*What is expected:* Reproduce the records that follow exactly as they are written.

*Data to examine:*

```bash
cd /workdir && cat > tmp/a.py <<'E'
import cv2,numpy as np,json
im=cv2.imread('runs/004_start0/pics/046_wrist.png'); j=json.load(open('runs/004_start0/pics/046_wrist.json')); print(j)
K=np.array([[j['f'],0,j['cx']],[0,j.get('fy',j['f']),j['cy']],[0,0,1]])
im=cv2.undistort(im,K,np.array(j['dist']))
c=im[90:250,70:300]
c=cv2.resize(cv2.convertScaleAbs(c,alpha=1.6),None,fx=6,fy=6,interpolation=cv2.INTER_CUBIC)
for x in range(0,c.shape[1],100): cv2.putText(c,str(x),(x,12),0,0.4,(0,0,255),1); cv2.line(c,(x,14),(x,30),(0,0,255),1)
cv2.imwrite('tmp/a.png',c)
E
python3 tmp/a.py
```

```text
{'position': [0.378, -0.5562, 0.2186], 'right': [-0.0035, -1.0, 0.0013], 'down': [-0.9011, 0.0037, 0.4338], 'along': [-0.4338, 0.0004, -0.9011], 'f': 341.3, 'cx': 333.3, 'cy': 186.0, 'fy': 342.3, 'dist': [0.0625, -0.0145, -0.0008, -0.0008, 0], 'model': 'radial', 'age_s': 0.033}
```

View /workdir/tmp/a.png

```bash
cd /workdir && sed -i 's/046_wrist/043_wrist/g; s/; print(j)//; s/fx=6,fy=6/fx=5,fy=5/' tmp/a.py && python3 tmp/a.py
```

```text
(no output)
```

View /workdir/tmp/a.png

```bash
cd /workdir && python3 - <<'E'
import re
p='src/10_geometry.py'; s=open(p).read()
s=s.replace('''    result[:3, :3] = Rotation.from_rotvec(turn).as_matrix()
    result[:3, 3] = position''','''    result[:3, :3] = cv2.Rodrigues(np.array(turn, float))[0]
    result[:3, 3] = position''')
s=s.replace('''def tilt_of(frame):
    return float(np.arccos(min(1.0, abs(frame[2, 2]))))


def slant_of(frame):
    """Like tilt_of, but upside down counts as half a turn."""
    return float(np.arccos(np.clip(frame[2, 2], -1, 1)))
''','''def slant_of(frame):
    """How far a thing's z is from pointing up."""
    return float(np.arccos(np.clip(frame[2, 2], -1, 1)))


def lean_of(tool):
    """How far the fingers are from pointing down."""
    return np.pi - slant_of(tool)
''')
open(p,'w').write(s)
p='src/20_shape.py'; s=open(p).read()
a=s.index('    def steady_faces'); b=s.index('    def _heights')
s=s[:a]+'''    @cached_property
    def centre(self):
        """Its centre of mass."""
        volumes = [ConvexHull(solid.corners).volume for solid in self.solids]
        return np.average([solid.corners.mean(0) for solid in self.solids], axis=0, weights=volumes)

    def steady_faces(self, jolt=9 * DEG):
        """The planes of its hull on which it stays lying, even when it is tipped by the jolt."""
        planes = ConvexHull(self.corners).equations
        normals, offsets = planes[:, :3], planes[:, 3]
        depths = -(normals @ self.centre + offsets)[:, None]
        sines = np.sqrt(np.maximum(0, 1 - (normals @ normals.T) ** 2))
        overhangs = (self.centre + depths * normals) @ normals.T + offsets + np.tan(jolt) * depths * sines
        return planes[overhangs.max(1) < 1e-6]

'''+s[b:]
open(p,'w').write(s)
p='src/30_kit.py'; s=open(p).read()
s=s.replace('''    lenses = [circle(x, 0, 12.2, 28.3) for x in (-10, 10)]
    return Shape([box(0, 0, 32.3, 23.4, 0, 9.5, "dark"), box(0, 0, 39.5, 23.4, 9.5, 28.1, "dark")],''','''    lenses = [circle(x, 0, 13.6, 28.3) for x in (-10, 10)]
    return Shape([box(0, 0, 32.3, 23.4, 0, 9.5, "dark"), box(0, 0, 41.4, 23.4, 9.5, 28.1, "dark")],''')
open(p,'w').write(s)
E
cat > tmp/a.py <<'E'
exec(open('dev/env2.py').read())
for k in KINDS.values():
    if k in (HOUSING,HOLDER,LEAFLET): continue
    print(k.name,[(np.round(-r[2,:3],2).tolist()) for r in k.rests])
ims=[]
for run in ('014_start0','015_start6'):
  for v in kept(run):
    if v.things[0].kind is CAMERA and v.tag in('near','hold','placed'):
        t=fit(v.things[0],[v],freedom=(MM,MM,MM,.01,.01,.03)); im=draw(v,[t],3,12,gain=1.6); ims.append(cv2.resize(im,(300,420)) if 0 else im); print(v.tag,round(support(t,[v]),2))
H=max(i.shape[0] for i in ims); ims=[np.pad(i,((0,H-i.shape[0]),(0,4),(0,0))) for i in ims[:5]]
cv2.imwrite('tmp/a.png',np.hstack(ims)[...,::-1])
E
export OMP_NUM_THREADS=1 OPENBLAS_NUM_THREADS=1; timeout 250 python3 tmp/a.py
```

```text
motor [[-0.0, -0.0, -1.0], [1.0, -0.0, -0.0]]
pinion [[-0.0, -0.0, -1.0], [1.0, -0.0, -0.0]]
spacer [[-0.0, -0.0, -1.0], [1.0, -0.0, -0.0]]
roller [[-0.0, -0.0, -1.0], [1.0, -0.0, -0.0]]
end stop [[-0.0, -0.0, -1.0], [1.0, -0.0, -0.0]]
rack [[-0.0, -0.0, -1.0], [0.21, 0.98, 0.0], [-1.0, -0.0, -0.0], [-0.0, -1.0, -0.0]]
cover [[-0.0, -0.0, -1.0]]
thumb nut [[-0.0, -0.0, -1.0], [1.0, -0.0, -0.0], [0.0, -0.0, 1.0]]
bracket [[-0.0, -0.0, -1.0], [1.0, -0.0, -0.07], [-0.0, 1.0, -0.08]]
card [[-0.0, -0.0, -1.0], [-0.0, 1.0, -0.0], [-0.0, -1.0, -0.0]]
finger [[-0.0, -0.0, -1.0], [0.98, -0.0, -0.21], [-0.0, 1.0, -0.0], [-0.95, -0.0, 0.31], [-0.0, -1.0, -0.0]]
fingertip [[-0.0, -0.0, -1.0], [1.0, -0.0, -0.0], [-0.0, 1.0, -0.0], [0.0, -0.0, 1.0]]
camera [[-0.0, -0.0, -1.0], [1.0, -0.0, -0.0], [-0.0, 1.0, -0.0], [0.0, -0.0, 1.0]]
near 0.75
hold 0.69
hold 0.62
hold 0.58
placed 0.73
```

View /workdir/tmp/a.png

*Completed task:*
```bash
cd /workdir && cat > tmp/a.py <<'E'
import cv2,numpy as np,json
im=cv2.imread('runs/004_start0/pics/046_wrist.png'); j=json.load(open('runs/004_start0/pics/046_wrist.json')); print(j)
K=np.array([[j['f'],0,j['cx']],[0,j.get('fy',j['f']),j['cy']],[0,0,1]])
im=cv2.undistort(im,K,np.array(j['dist']))
c=im[90:250,70:300]
c=cv2.resize(cv2.convertScaleAbs(c,alpha=1.6),None,fx=6,fy=6,interpolation=cv2.INTER_CUBIC)
for x in range(0,c.shape[1],100): cv2.putText(c,str(x),(x,12),0,0.4,(0,0,255),1); cv2.line(c,(x,14),(x,30),(0,0,255),1)
cv2.imwrite('tmp/a.png',c)
E
python3 tmp/a.py
```

```text
{'position': [0.378, -0.5562, 0.2186], 'right': [-0.0035, -1.0, 0.0013], 'down': [-0.9011, 0.0037, 0.4338], 'along': [-0.4338, 0.0004, -0.9011], 'f': 341.3, 'cx': 333.3, 'cy': 186.0, 'fy': 342.3, 'dist': [0.0625, -0.0145, -0.0008, -0.0008, 0], 'model': 'radial', 'age_s': 0.033}
```

View /workdir/tmp/a.png

```bash
cd /workdir && sed -i 's/046_wrist/043_wrist/g; s/; print(j)//; s/fx=6,fy=6/fx=5,fy=5/' tmp/a.py && python3 tmp/a.py
```

```text
(no output)
```

View /workdir/tmp/a.png

```bash
cd /workdir && python3 - <<'E'
import re
p='src/10_geometry.py'; s=open(p).read()
s=s.replace('''    result[:3, :3] = Rotation.from_rotvec(turn).as_matrix()
    result[:3, 3] = position''','''    result[:3, :3] = cv2.Rodrigues(np.array(turn, float))[0]
    result[:3, 3] = position''')
s=s.replace('''def tilt_of(frame):
    return float(np.arccos(min(1.0, abs(frame[2, 2]))))


def slant_of(frame):
    """Like tilt_of, but upside down counts as half a turn."""
    return float(np.arccos(np.clip(frame[2, 2], -1, 1)))
''','''def slant_of(frame):
    """How far a thing's z is from pointing up."""
    return float(np.arccos(np.clip(frame[2, 2], -1, 1)))


def lean_of(tool):
    """How far the fingers are from pointing down."""
    return np.pi - slant_of(tool)
''')
open(p,'w').write(s)
p='src/20_shape.py'; s=open(p).read()
a=s.index('    def steady_faces'); b=s.index('    def _heights')
s=s[:a]+'''    @cached_property
    def centre(self):
        """Its centre of mass."""
        volumes = [ConvexHull(solid.corners).volume for solid in self.solids]
        return np.average([solid.corners.mean(0) for solid in self.solids], axis=0, weights=volumes)

    def steady_faces(self, jolt=9 * DEG):
        """The planes of its hull on which it stays lying, even when it is tipped by the jolt."""
        planes = ConvexHull(self.corners).equations
        normals, offsets = planes[:, :3], planes[:, 3]
        depths = -(normals @ self.centre + offsets)[:, None]
        sines = np.sqrt(np.maximum(0, 1 - (normals @ normals.T) ** 2))
        overhangs = (self.centre + depths * normals) @ normals.T + offsets + np.tan(jolt) * depths * sines
        return planes[overhangs.max(1) < 1e-6]

'''+s[b:]
open(p,'w').write(s)
p='src/30_kit.py'; s=open(p).read()
s=s.replace('''    lenses = [circle(x, 0, 12.2, 28.3) for x in (-10, 10)]
    return Shape([box(0, 0, 32.3, 23.4, 0, 9.5, "dark"), box(0, 0, 39.5, 23.4, 9.5, 28.1, "dark")],''','''    lenses = [circle(x, 0, 13.6, 28.3) for x in (-10, 10)]
    return Shape([box(0, 0, 32.3, 23.4, 0, 9.5, "dark"), box(0, 0, 41.4, 23.4, 9.5, 28.1, "dark")],''')
open(p,'w').write(s)
E
cat > tmp/a.py <<'E'
exec(open('dev/env2.py').read())
for k in KINDS.values():
    if k in (HOUSING,HOLDER,LEAFLET): continue
    print(k.name,[(np.round(-r[2,:3],2).tolist()) for r in k.rests])
ims=[]
for run in ('014_start0','015_start6'):
  for v in kept(run):
    if v.things[0].kind is CAMERA and v.tag in('near','hold','placed'):
        t=fit(v.things[0],[v],freedom=(MM,MM,MM,.01,.01,.03)); im=draw(v,[t],3,12,gain=1.6); ims.append(cv2.resize(im,(300,420)) if 0 else im); print(v.tag,round(support(t,[v]),2))
H=max(i.shape[0] for i in ims); ims=[np.pad(i,((0,H-i.shape[0]),(0,4),(0,0))) for i in ims[:5]]
cv2.imwrite('tmp/a.png',np.hstack(ims)[...,::-1])
E
export OMP_NUM_THREADS=1 OPENBLAS_NUM_THREADS=1; timeout 250 python3 tmp/a.py
```

```text
motor [[-0.0, -0.0, -1.0], [1.0, -0.0, -0.0]]
pinion [[-0.0, -0.0, -1.0], [1.0, -0.0, -0.0]]
spacer [[-0.0, -0.0, -1.0], [1.0, -0.0, -0.0]]
roller [[-0.0, -0.0, -1.0], [1.0, -0.0, -0.0]]
end stop [[-0.0, -0.0, -1.0], [1.0, -0.0, -0.0]]
rack [[-0.0, -0.0, -1.0], [0.21, 0.98, 0.0], [-1.0, -0.0, -0.0], [-0.0, -1.0, -0.0]]
cover [[-0.0, -0.0, -1.0]]
thumb nut [[-0.0, -0.0, -1.0], [1.0, -0.0, -0.0], [0.0, -0.0, 1.0]]
bracket [[-0.0, -0.0, -1.0], [1.0, -0.0, -0.07], [-0.0, 1.0, -0.08]]
card [[-0.0, -0.0, -1.0], [-0.0, 1.0, -0.0], [-0.0, -1.0, -0.0]]
finger [[-0.0, -0.0, -1.0], [0.98, -0.0, -0.21], [-0.0, 1.0, -0.0], [-0.95, -0.0, 0.31], [-0.0, -1.0, -0.0]]
fingertip [[-0.0, -0.0, -1.0], [1.0, -0.0, -0.0], [-0.0, 1.0, -0.0], [0.0, -0.0, 1.0]]
camera [[-0.0, -0.0, -1.0], [1.0, -0.0, -0.0], [-0.0, 1.0, -0.0], [0.0, -0.0, 1.0]]
near 0.75
hold 0.69
hold 0.62
hold 0.58
placed 0.73
```

View /workdir/tmp/a.png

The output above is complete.